“And everyone is writing a book!”
“Times are bad. Children no longer obey their parents, and everyone is writing a book!”
(Often attributed to Roman lawyer and orator Marcus Tullis Cicero, 1st century, B.C.)
I love science fiction, but not all kinds. Never went for Creature-features, bug-eyed monsters invading Earth and ravishing sexually incompatible busty human females. Also not cheesy dystopian tales mimicking Mad Max, or shoot-‘em-up action-only space warfare stories modelled on WWII aerial and naval combat or first person shooter games but lacking zesty characters or rich alien cultures.
Star Wars managed to give us plenty of combat, yet we love those movies for the heroes, villains, and comic relief characters Lucas kept sending into the game from the deep bench of a truly creative mind.
Having said that, let me clarify: There are Indie (independent) writers producing great dystopian novels, great Earth-invasion scenarios, and great Military Sci-Fi novels, with good characters and plausible, intriguing alien worlds filled with new species who pass the “Yeah, that could happen” test.
Independent publishing has brought the democratization of the book industry.
Until the late 20th century, if you wrote a book and wanted others to read it (not everybody does), you had two choices.
1) Submit your work to a commercial publisher—anything from big NYC houses to five-books-a-year small presses scattered across the country. It was an uphill swim, like salmon trying to breed, that many authors could not surmount. So, an alternative developed, but it was expensive and labor-intensive for the new writer.
2) Hire a vanity press and self-publish—which not only cost thousands of dollars but made you custodian of hundreds of hard copy books that usually ended up stacked in the garage or basement. You had to find your own customers, package and mail the books manually, and go around town begging bookstores to please carry a few copies, or better yet let me have a book-signing event!
Neither of the above worked well for the average writer. Folks like Asimov, Bradbury, Clarke, Heinlein, and Le Guin did okay. Most of us accumulated rejection slips (so did they when they started) from agents and publishing houses. Bummer.
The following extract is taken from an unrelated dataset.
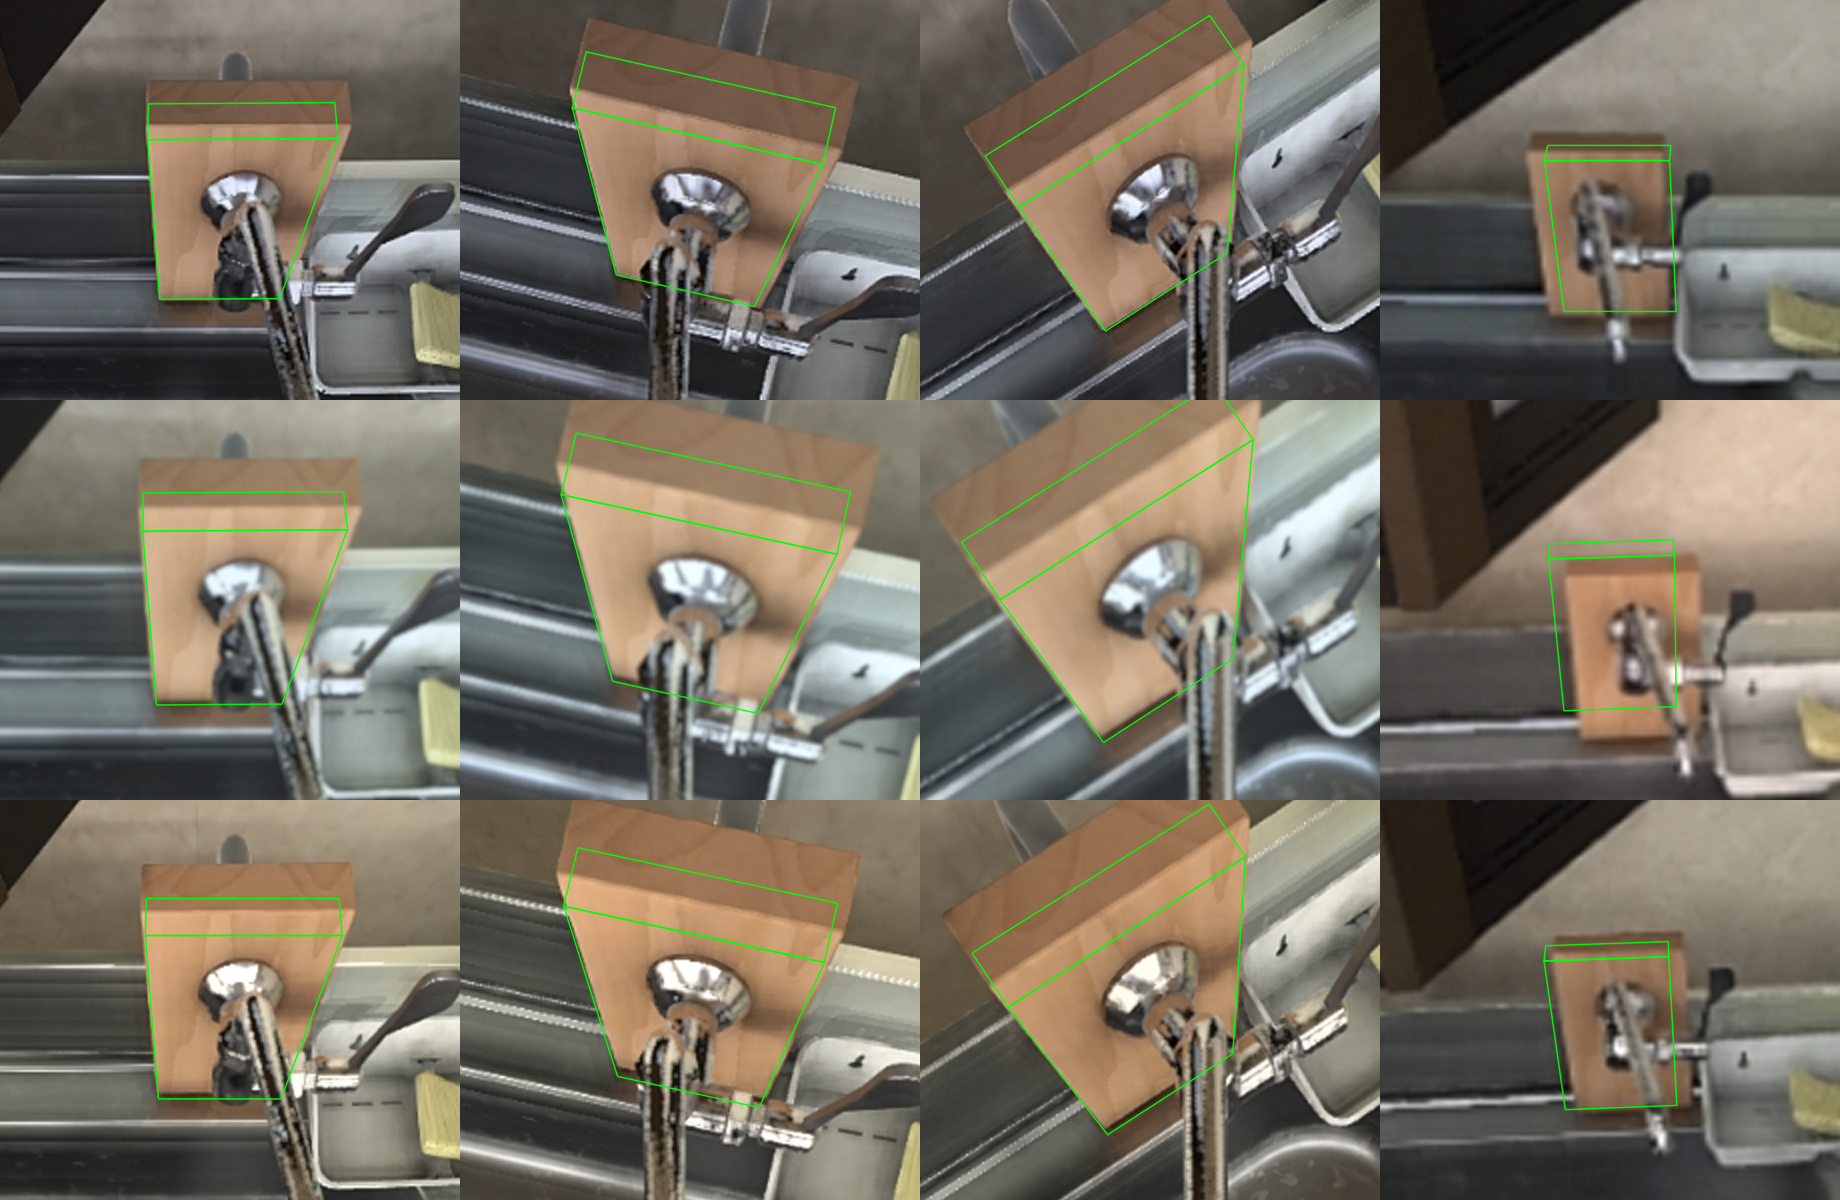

After slogging through a major novel, which nobody will publish, only the dauntless will begin the sequel.
Then, salvation—POD! Starting with fee-based models in the 90s, publishing on demand (POD) made it possible for everybody who wrote a book to publish it. POD publishers prepared your book in hard copy and e-book form from a manuscript you sent to them. You had to edit everything and do your own marketing, but THEY sent the ordered paperbacks for you and posted the e-book form which could be ordered on Amazon, Barnes and Noble, etc. Although you paid a hefty fee up front (I shelled out $750 for my first POD in the 90s), it was still cheaper than vanity publishing. And you didn’t have 2,047 copies of Book 1 stacked somewhere in your house.
With free publishing through Amazon’s CreateSpace, which morphed into and Kindle Direct Publishing (KDP), anybody could play. And the flood gates burst open. All those people (see quote attributed to Cicero, above) now had the tools in hand to fling their rough-hewn manuscripts into the stream and see if they could swim against the current. Of course, you still had to edit and market. But now publishing was easy and affordable, depending on how much you sank into publicizing your work.
The blessing and the curse of Indie publishing
That’s the blessing and curse of Indie publishing. There are some amazing books out there by little-known writers. But frankly, there’s a lot of junk in the creek, too. An Indie author must get the attention of readers, so everybody tries their hand at self-marketing, for better or worse.
Indie authors who consistently generate good work begin to develop a following. It’s a snowball effect, and you pray the damned thing swells to boulder-size before it melts on the slopes. (Mixed metaphors. All wet.)
So, readers, you are the omnipotent gods of the Indie universe. If you like an author, follow him/her regularly, tell your contacts online, suggest the books to family and friends. Write a nice review at Amazon, Goodreads, or anywhere else you think will help the writer find new audiences. We don’t have the budget of a major publishing house backing our next release. It’s all up to you. (Thank you, Star Lawyers aficionados!)
So, let me get back to Star Lawyers – Book 4 – The House of the Silent Moons and Star Lawyers Origins Book 2 – Bad Moon Rising. See you out there in the Star Lawyers universe!